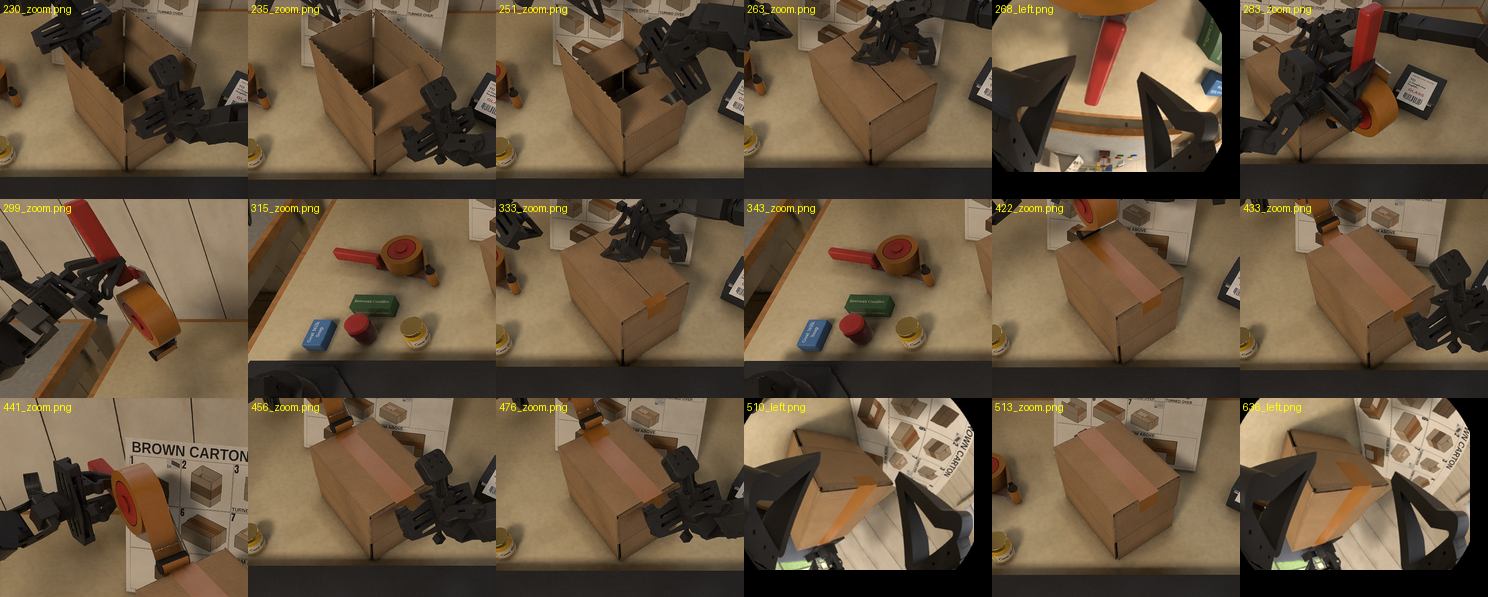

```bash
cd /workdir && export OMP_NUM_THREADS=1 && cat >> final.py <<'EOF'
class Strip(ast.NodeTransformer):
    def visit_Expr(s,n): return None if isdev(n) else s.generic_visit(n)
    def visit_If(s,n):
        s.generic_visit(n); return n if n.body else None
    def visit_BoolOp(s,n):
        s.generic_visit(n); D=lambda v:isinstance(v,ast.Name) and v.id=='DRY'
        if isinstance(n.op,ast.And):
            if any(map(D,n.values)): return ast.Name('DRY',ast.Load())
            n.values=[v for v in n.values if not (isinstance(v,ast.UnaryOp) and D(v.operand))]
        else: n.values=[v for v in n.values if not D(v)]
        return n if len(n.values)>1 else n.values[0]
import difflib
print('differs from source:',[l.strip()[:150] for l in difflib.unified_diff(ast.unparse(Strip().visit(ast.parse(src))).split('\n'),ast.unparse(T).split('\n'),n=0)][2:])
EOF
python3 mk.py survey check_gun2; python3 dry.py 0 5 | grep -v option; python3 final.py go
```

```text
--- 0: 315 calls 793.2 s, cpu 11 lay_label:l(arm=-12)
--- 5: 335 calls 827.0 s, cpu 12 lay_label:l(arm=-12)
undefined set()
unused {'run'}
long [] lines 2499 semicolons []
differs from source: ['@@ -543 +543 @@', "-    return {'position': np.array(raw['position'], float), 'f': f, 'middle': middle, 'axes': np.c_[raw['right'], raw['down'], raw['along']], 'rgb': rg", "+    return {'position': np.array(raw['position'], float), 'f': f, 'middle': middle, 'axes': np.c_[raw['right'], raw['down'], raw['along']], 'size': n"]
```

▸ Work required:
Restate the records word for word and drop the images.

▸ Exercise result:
```bash
cd /workdir && export OMP_NUM_THREADS=1 && cat >> final.py <<'EOF'
class Strip(ast.NodeTransformer):
    def visit_Expr(s,n): return None if isdev(n) else s.generic_visit(n)
    def visit_If(s,n):
        s.generic_visit(n); return n if n.body else None
    def visit_BoolOp(s,n):
        s.generic_visit(n); D=lambda v:isinstance(v,ast.Name) and v.id=='DRY'
        if isinstance(n.op,ast.And):
            if any(map(D,n.values)): return ast.Name('DRY',ast.Load())
            n.values=[v for v in n.values if not (isinstance(v,ast.UnaryOp) and D(v.operand))]
        else: n.values=[v for v in n.values if not D(v)]
        return n if len(n.values)>1 else n.values[0]
import difflib
print('differs from source:',[l.strip()[:150] for l in difflib.unified_diff(ast.unparse(Strip().visit(ast.parse(src))).split('\n'),ast.unparse(T).split('\n'),n=0)][2:])
EOF
python3 mk.py survey check_gun2; python3 dry.py 0 5 | grep -v option; python3 final.py go
```

```text
--- 0: 315 calls 793.2 s, cpu 11 lay_label:l(arm=-12)
--- 5: 335 calls 827.0 s, cpu 12 lay_label:l(arm=-12)
undefined set()
unused {'run'}
long [] lines 2499 semicolons []
differs from source: ['@@ -543 +543 @@', "-    return {'position': np.array(raw['position'], float), 'f': f, 'middle': middle, 'axes': np.c_[raw['right'], raw['down'], raw['along']], 'rgb': rg", "+    return {'position': np.array(raw['position'], float), 'f': f, 'middle': middle, 'axes': np.c_[raw['right'], raw['down'], raw['along']], 'size': n"]
```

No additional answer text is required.